Selasa 25 Aug 2015 16:51 WIB
Capim KPK

Johan Budi tak Setuju Napi Korupsi Terima Remisi

Pelaksana tugas (plt) pimpinan KPK Johan Budi menyampaikan keterangan pers tentang penetapan tersangka baru di Gedung KPK, Jakarta, Selasa (4/8).
Foto: Antara/Hafidz Mubarak A
Pelaksana tugas (plt) pimpinan KPK Johan Budi menyampaikan keterangan pers tentang penetapan tersangka baru di Gedung KPK, Jakarta, Selasa (4/8).

REPUBLIKA.CO.ID, JAKARTA -- Calon pimpinan Komisi Pemberantasan Korupsi Johan Budi Sapto Pribowo menyatakan tidak setuju bila narapidana kasus korupsi mendapatkan remisi atau pengurangan masa hukuman.

"Saya tidak setuju koruptor dapat remisi karena kalau kita sepakat korupsi adalah kejahatan luar biasa, tidak 'balance' kalau korupsi sebagi kejahatan luar biasa disamakan dengan pencuri ayam yang nilainya hanya Rp50-60 ribu," kata Johan dalam tes wawancara di depan 9 anggota panitia seleksi (pansel) KPK di Gedung Sekretariat Negara (Setneg) Jakarta, Selasa (25/8).

Johan adalah peserta keempat yang mengikuti tes wawancara.

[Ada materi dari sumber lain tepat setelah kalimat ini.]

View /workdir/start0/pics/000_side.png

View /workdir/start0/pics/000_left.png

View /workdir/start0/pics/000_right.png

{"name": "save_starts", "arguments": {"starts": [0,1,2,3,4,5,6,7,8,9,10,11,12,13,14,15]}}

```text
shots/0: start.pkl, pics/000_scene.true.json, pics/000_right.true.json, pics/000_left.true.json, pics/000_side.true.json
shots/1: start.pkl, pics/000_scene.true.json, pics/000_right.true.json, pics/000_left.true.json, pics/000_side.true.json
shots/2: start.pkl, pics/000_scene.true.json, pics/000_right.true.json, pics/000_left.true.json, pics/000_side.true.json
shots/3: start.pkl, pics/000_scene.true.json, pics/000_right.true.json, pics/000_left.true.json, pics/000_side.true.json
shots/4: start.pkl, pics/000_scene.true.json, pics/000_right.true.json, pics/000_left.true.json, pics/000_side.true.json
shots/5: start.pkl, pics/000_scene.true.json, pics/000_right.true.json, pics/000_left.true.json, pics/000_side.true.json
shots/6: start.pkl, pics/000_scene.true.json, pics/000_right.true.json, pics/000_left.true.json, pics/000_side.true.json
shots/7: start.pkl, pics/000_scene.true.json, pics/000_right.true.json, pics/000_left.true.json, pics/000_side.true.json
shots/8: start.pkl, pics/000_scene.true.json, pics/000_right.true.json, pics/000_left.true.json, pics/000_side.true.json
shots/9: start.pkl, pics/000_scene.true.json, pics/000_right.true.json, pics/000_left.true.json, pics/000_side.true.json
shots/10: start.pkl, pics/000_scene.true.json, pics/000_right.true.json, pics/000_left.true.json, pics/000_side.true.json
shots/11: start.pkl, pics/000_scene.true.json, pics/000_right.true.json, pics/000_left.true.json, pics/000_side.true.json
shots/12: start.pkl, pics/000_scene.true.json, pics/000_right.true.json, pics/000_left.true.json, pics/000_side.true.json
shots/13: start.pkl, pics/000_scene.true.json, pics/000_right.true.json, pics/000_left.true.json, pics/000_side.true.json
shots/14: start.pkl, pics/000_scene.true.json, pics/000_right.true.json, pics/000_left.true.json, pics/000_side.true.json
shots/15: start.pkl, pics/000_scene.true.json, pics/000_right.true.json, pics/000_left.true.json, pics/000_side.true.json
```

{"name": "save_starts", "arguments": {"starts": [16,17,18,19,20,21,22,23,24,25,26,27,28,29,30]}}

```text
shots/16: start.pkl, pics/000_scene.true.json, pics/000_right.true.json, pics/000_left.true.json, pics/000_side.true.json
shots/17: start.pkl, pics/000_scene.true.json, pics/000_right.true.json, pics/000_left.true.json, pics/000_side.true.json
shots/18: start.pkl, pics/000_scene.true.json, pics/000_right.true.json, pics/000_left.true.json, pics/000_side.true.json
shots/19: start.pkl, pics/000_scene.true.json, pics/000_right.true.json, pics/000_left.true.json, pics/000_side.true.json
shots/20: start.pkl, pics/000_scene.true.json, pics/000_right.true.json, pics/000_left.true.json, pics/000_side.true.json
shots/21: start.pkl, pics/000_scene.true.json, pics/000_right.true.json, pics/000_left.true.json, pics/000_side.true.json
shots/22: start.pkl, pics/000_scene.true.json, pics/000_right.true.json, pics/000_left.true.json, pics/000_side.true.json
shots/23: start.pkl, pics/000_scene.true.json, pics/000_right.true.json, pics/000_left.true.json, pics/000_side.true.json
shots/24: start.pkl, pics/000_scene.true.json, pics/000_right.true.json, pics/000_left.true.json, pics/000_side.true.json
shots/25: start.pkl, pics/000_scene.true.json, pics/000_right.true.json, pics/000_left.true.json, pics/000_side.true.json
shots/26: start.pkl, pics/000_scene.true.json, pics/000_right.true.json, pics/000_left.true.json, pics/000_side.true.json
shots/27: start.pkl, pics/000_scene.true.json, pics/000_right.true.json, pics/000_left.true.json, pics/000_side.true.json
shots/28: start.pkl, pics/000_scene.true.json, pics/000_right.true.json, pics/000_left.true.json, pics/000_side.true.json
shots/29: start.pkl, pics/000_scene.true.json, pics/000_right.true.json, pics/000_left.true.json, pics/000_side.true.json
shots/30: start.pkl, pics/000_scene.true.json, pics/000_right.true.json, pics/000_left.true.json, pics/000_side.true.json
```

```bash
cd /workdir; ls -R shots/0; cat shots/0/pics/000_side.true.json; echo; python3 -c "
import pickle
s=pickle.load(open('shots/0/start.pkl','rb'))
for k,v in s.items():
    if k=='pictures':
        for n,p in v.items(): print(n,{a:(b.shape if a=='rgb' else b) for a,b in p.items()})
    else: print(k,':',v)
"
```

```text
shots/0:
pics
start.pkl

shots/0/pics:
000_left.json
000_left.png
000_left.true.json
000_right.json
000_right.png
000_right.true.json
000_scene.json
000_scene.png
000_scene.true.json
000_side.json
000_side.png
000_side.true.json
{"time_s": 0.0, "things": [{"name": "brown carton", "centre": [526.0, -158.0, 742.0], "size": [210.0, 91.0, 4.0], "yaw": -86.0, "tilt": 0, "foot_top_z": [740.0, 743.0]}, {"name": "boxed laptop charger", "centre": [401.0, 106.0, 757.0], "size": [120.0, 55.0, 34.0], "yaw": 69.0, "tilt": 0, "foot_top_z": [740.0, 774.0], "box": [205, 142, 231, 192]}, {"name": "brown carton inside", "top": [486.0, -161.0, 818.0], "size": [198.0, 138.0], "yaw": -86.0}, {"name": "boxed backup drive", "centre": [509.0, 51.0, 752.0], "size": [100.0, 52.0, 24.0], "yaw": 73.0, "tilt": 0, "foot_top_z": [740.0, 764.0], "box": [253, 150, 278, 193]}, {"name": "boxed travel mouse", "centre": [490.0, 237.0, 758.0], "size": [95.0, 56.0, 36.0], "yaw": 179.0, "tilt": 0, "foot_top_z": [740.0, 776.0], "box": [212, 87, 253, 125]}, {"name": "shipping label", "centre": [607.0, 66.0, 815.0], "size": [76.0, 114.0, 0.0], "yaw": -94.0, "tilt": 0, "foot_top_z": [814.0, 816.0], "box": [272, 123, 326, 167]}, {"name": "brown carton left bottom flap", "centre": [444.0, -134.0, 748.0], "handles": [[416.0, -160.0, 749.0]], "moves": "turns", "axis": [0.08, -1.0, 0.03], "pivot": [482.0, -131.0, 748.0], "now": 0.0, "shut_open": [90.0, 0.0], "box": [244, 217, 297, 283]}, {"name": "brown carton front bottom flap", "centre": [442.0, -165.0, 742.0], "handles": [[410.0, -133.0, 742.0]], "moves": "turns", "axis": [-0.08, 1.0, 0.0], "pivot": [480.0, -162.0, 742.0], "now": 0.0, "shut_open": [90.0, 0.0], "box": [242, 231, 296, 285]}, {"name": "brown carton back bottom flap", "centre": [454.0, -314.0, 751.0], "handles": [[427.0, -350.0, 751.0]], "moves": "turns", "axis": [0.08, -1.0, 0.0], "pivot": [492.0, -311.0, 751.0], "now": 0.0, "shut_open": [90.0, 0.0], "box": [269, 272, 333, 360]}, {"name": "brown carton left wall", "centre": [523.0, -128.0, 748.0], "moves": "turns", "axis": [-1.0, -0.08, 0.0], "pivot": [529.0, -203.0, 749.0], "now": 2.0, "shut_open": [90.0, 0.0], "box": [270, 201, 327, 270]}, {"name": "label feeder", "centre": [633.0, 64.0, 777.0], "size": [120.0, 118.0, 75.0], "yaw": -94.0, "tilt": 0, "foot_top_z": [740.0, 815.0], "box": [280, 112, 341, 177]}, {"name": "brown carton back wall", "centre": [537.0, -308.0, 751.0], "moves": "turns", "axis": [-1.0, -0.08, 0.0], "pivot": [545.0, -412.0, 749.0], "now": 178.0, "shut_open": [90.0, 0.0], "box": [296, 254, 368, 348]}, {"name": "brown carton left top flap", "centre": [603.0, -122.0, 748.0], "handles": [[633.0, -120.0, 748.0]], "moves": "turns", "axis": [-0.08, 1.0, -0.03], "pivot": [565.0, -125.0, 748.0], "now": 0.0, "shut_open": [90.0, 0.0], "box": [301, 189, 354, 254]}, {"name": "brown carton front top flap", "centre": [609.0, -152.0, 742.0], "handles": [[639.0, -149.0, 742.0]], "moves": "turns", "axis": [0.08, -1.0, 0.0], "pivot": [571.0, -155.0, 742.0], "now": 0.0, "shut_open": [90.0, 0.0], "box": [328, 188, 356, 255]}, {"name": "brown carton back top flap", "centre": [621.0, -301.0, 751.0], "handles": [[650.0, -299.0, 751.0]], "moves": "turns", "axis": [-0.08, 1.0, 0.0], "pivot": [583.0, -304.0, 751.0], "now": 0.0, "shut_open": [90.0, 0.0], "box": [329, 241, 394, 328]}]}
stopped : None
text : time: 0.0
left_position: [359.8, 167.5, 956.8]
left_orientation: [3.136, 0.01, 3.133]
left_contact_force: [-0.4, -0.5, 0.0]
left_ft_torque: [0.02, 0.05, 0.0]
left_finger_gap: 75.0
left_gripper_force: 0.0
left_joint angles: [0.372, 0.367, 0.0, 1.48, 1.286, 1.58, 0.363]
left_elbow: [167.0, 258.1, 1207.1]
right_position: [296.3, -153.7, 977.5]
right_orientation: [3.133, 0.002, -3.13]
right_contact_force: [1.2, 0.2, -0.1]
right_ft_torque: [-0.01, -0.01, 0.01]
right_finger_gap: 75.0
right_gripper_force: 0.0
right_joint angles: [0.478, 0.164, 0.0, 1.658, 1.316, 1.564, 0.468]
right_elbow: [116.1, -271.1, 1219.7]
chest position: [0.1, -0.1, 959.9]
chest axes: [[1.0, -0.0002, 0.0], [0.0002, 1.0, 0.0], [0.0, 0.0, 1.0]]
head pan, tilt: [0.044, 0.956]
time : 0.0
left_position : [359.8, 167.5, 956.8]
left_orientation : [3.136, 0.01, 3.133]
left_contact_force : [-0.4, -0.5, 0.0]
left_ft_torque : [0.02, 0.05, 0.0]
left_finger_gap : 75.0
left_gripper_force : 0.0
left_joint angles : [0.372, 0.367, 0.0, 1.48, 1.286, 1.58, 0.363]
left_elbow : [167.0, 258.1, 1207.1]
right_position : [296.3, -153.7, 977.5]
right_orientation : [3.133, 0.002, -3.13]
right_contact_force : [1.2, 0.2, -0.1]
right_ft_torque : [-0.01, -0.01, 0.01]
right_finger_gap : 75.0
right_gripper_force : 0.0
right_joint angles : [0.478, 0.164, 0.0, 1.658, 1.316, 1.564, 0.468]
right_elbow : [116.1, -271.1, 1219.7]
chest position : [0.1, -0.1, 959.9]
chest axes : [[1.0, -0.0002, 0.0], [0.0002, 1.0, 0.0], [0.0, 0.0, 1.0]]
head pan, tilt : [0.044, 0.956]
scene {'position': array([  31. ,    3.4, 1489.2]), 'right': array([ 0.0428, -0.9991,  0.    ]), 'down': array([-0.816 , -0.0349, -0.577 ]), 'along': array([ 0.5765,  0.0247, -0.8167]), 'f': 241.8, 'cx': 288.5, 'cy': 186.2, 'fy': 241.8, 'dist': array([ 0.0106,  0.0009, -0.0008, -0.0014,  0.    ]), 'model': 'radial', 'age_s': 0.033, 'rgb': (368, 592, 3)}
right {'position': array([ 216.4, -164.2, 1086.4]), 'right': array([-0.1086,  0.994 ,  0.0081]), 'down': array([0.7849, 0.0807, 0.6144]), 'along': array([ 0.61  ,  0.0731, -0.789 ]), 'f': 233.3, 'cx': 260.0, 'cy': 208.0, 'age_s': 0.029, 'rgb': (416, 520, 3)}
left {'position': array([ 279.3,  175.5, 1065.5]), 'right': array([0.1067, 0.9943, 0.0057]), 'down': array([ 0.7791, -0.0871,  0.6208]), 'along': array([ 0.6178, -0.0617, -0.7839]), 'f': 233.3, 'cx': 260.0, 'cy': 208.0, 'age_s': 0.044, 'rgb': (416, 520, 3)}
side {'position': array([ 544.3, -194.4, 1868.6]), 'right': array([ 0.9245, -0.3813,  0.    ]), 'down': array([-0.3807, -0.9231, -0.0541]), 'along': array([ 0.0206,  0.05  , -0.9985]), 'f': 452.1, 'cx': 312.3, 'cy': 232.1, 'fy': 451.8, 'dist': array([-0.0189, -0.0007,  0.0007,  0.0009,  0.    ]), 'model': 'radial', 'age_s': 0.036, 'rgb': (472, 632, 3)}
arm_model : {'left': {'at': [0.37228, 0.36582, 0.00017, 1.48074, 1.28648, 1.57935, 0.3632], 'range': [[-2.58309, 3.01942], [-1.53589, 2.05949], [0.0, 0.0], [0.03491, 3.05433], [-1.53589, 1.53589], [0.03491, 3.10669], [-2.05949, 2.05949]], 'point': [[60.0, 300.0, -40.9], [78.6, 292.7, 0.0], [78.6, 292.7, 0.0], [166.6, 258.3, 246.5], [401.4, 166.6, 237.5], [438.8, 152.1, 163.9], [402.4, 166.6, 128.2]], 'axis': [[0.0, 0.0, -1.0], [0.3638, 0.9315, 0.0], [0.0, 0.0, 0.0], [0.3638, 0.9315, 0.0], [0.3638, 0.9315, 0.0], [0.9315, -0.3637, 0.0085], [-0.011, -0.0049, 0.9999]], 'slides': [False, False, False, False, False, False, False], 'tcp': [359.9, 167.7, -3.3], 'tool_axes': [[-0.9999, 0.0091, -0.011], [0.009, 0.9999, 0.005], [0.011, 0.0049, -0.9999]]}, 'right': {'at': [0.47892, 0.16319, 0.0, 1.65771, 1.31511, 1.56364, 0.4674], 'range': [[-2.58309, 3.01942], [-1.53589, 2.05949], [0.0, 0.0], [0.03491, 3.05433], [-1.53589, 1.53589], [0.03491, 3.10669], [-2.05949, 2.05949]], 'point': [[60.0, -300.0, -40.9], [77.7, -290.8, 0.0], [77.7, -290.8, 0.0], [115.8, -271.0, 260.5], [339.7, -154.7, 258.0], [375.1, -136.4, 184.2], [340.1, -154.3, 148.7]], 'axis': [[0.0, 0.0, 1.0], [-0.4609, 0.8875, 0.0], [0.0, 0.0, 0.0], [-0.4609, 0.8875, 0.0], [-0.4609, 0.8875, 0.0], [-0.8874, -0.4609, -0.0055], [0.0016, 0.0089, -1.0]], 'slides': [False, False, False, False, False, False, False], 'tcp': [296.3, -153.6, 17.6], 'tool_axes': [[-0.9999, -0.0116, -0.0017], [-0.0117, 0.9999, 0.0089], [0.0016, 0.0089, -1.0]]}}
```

Namun jawaban itu dibalas oleh anggota pansel Harkristuti Harkrisnowo yang menyatakan jaksa KPK tidak menuntut terdakwa korupsi dengan maksimal. "Tapi jaksa tidak mengajukan tuntutan tinggi?" tanya Harkristuti.

"Saya beda pendapat soal itu, kalau 'statement' harus ada data empiris. Tuntutan itu berdasarkan pasal yang disangkakan, mana mungkin melebihi karena itu yang ada di Undang-undang, kecuali pasal 12 yang bisa sampai seumur hidup, semangatnya (penuntutan) secara maksimal, karena jaksa KPK tidak bisa menuntut lebih dari yang ditetapkan Undang-undang itu," ungkap Johan.

Johan pun berpendapat bahwa pencegahan dan penindakan di KPK harus berjalan secara simultan meski selama ini KPK lebih banyak disorot dari penindakan. Padahal menurut Johan pada 2015 ada sejumlah program pencegahan seperti pendidikan berbasis keluarga. 'Saya Perempuan Antikorupsi' dan pelatihan antikorupsi kepada 1.000 guru, pengkajian mengenai mengkaji haji, imigrasi, dan gerakan nasional penyelamatan sumber daya alam dan program lainnya.

Saat ini menurut Johan, KPK sedang mengembangkan Laporan Harta Kekayaan Penyelenggara Negara (LHKPN) berbasis elektronik (e-LHKPN). "Kami mengembangkan e-LHKPN sejak 2014 lalu jadi seorang penyelenggara negara dengan mudah memasukkan di komputernya bila dia baru jual mobil dan langsung terhubung dengan data LHKPN. Paling lambat program tersebut akan diluncurkan pada Desember ini," jelas Johan.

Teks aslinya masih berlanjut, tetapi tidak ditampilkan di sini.